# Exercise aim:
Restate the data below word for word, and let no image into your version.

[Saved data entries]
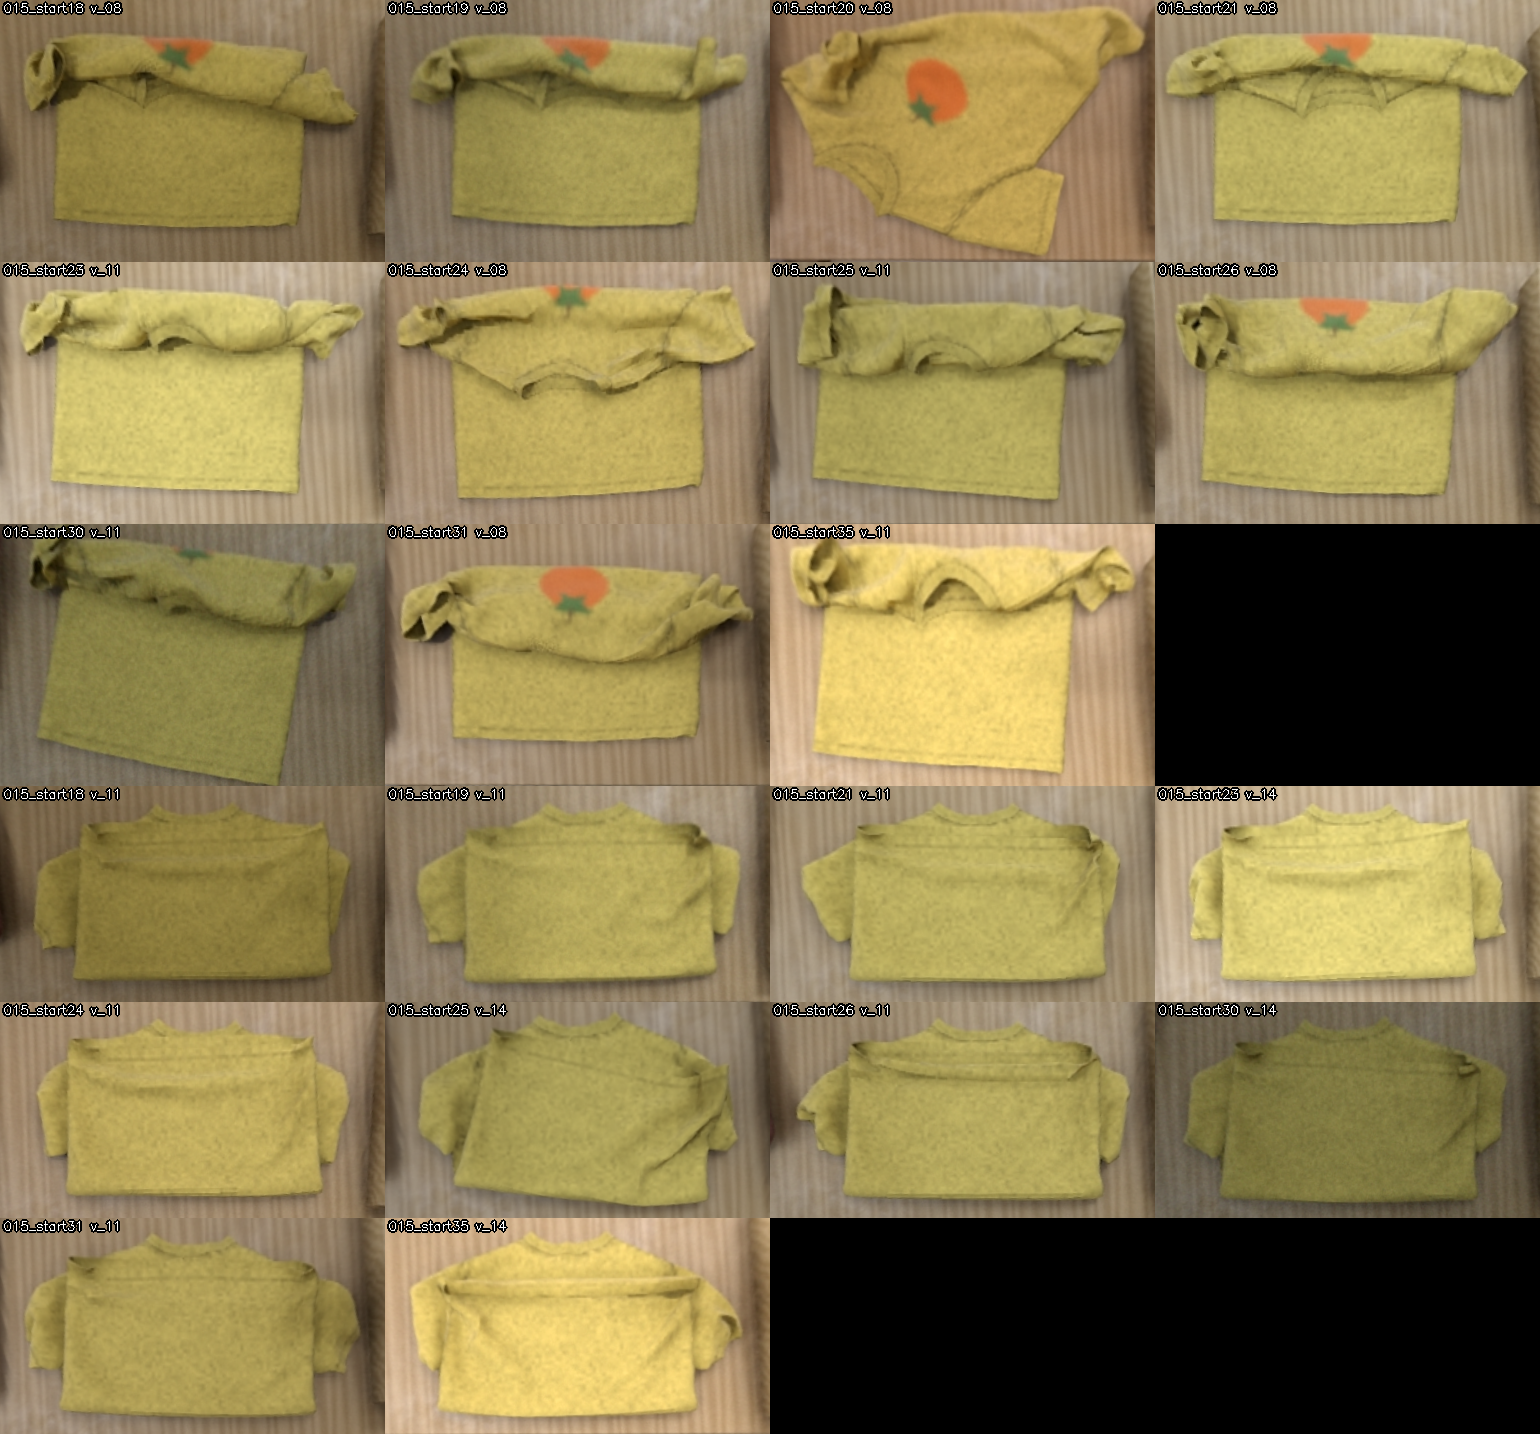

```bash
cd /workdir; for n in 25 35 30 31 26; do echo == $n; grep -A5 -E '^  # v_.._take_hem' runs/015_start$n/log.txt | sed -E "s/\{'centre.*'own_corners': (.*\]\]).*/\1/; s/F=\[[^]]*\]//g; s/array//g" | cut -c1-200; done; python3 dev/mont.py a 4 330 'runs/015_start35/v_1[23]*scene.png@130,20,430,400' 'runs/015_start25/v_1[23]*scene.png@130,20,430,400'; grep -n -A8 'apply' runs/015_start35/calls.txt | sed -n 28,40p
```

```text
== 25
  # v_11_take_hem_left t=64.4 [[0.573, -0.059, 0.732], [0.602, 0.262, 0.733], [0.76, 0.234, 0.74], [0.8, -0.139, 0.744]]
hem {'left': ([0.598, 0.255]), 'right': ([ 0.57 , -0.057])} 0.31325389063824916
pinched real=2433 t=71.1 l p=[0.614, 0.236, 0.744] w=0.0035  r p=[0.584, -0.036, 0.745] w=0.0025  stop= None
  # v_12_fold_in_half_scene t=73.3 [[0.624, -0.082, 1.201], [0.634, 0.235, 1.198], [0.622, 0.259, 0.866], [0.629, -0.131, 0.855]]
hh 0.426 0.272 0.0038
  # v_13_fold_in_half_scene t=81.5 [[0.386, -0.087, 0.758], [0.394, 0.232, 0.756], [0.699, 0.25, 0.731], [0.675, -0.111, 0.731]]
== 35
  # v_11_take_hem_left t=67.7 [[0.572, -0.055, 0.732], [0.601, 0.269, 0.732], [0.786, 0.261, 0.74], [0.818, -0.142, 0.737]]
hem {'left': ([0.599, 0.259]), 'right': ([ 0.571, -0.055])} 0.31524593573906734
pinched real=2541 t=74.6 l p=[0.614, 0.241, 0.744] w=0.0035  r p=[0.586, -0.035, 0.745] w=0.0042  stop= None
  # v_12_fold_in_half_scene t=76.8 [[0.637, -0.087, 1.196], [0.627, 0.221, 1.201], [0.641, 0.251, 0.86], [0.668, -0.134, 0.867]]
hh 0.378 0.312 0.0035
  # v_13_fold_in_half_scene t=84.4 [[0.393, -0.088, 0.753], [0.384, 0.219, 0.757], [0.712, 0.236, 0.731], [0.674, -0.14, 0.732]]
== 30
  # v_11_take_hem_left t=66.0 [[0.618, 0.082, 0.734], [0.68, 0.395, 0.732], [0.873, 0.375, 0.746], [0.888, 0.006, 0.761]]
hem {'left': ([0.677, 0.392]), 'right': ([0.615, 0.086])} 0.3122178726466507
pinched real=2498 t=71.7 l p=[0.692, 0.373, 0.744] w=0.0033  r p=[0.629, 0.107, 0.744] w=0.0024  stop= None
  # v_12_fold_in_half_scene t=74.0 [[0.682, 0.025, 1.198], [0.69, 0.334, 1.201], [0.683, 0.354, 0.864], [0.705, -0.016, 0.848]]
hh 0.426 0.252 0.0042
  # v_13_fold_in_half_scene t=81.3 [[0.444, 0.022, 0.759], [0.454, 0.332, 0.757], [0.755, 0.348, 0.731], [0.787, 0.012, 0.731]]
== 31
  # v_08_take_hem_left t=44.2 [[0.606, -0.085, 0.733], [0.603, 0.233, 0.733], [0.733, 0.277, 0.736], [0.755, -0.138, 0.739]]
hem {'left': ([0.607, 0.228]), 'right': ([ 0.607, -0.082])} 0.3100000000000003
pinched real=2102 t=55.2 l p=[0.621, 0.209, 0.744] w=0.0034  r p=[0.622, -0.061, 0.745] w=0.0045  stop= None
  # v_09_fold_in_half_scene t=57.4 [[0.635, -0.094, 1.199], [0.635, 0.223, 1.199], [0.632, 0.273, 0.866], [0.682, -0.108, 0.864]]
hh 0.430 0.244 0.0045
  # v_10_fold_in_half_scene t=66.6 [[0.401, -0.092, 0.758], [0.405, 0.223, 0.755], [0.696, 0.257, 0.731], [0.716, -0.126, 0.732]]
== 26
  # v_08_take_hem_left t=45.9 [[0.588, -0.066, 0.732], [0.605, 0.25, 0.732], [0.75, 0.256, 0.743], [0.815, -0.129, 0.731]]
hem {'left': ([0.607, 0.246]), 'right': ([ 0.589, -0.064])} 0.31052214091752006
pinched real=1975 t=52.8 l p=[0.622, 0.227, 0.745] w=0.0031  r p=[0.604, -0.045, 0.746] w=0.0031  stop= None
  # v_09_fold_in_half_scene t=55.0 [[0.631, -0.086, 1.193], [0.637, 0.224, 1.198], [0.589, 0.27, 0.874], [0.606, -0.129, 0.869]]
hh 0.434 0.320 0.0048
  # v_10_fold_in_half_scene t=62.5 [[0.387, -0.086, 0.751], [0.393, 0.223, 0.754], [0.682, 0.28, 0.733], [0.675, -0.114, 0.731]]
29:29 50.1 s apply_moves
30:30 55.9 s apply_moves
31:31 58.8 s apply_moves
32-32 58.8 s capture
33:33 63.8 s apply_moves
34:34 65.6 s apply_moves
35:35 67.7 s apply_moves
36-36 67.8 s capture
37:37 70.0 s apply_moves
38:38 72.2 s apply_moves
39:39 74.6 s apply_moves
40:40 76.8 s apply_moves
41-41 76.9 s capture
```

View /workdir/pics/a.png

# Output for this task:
```bash
cd /workdir; for n in 25 35 30 31 26; do echo == $n; grep -A5 -E '^  # v_.._take_hem' runs/015_start$n/log.txt | sed -E "s/\{'centre.*'own_corners': (.*\]\]).*/\1/; s/F=\[[^]]*\]//g; s/array//g" | cut -c1-200; done; python3 dev/mont.py a 4 330 'runs/015_start35/v_1[23]*scene.png@130,20,430,400' 'runs/015_start25/v_1[23]*scene.png@130,20,430,400'; grep -n -A8 'apply' runs/015_start35/calls.txt | sed -n 28,40p
```

```text
== 25
  # v_11_take_hem_left t=64.4 [[0.573, -0.059, 0.732], [0.602, 0.262, 0.733], [0.76, 0.234, 0.74], [0.8, -0.139, 0.744]]
hem {'left': ([0.598, 0.255]), 'right': ([ 0.57 , -0.057])} 0.31325389063824916
pinched real=2433 t=71.1 l p=[0.614, 0.236, 0.744] w=0.0035  r p=[0.584, -0.036, 0.745] w=0.0025  stop= None
  # v_12_fold_in_half_scene t=73.3 [[0.624, -0.082, 1.201], [0.634, 0.235, 1.198], [0.622, 0.259, 0.866], [0.629, -0.131, 0.855]]
hh 0.426 0.272 0.0038
  # v_13_fold_in_half_scene t=81.5 [[0.386, -0.087, 0.758], [0.394, 0.232, 0.756], [0.699, 0.25, 0.731], [0.675, -0.111, 0.731]]
== 35
  # v_11_take_hem_left t=67.7 [[0.572, -0.055, 0.732], [0.601, 0.269, 0.732], [0.786, 0.261, 0.74], [0.818, -0.142, 0.737]]
hem {'left': ([0.599, 0.259]), 'right': ([ 0.571, -0.055])} 0.31524593573906734
pinched real=2541 t=74.6 l p=[0.614, 0.241, 0.744] w=0.0035  r p=[0.586, -0.035, 0.745] w=0.0042  stop= None
  # v_12_fold_in_half_scene t=76.8 [[0.637, -0.087, 1.196], [0.627, 0.221, 1.201], [0.641, 0.251, 0.86], [0.668, -0.134, 0.867]]
hh 0.378 0.312 0.0035
  # v_13_fold_in_half_scene t=84.4 [[0.393, -0.088, 0.753], [0.384, 0.219, 0.757], [0.712, 0.236, 0.731], [0.674, -0.14, 0.732]]
== 30
  # v_11_take_hem_left t=66.0 [[0.618, 0.082, 0.734], [0.68, 0.395, 0.732], [0.873, 0.375, 0.746], [0.888, 0.006, 0.761]]
hem {'left': ([0.677, 0.392]), 'right': ([0.615, 0.086])} 0.3122178726466507
pinched real=2498 t=71.7 l p=[0.692, 0.373, 0.744] w=0.0033  r p=[0.629, 0.107, 0.744] w=0.0024  stop= None
  # v_12_fold_in_half_scene t=74.0 [[0.682, 0.025, 1.198], [0.69, 0.334, 1.201], [0.683, 0.354, 0.864], [0.705, -0.016, 0.848]]
hh 0.426 0.252 0.0042
  # v_13_fold_in_half_scene t=81.3 [[0.444, 0.022, 0.759], [0.454, 0.332, 0.757], [0.755, 0.348, 0.731], [0.787, 0.012, 0.731]]
== 31
  # v_08_take_hem_left t=44.2 [[0.606, -0.085, 0.733], [0.603, 0.233, 0.733], [0.733, 0.277, 0.736], [0.755, -0.138, 0.739]]
hem {'left': ([0.607, 0.228]), 'right': ([ 0.607, -0.082])} 0.3100000000000003
pinched real=2102 t=55.2 l p=[0.621, 0.209, 0.744] w=0.0034  r p=[0.622, -0.061, 0.745] w=0.0045  stop= None
  # v_09_fold_in_half_scene t=57.4 [[0.635, -0.094, 1.199], [0.635, 0.223, 1.199], [0.632, 0.273, 0.866], [0.682, -0.108, 0.864]]
hh 0.430 0.244 0.0045
  # v_10_fold_in_half_scene t=66.6 [[0.401, -0.092, 0.758], [0.405, 0.223, 0.755], [0.696, 0.257, 0.731], [0.716, -0.126, 0.732]]
== 26
  # v_08_take_hem_left t=45.9 [[0.588, -0.066, 0.732], [0.605, 0.25, 0.732], [0.75, 0.256, 0.743], [0.815, -0.129, 0.731]]
hem {'left': ([0.607, 0.246]), 'right': ([ 0.589, -0.064])} 0.31052214091752006
pinched real=1975 t=52.8 l p=[0.622, 0.227, 0.745] w=0.0031  r p=[0.604, -0.045, 0.746] w=0.0031  stop= None
  # v_09_fold_in_half_scene t=55.0 [[0.631, -0.086, 1.193], [0.637, 0.224, 1.198], [0.589, 0.27, 0.874], [0.606, -0.129, 0.869]]
hh 0.434 0.320 0.0048
  # v_10_fold_in_half_scene t=62.5 [[0.387, -0.086, 0.751], [0.393, 0.223, 0.754], [0.682, 0.28, 0.733], [0.675, -0.114, 0.731]]
29:29 50.1 s apply_moves
30:30 55.9 s apply_moves
31:31 58.8 s apply_moves
32-32 58.8 s capture
33:33 63.8 s apply_moves
34:34 65.6 s apply_moves
35:35 67.7 s apply_moves
36-36 67.8 s capture
37:37 70.0 s apply_moves
38:38 72.2 s apply_moves
39:39 74.6 s apply_moves
40:40 76.8 s apply_moves
41-41 76.9 s capture
```

View /workdir/pics/a.png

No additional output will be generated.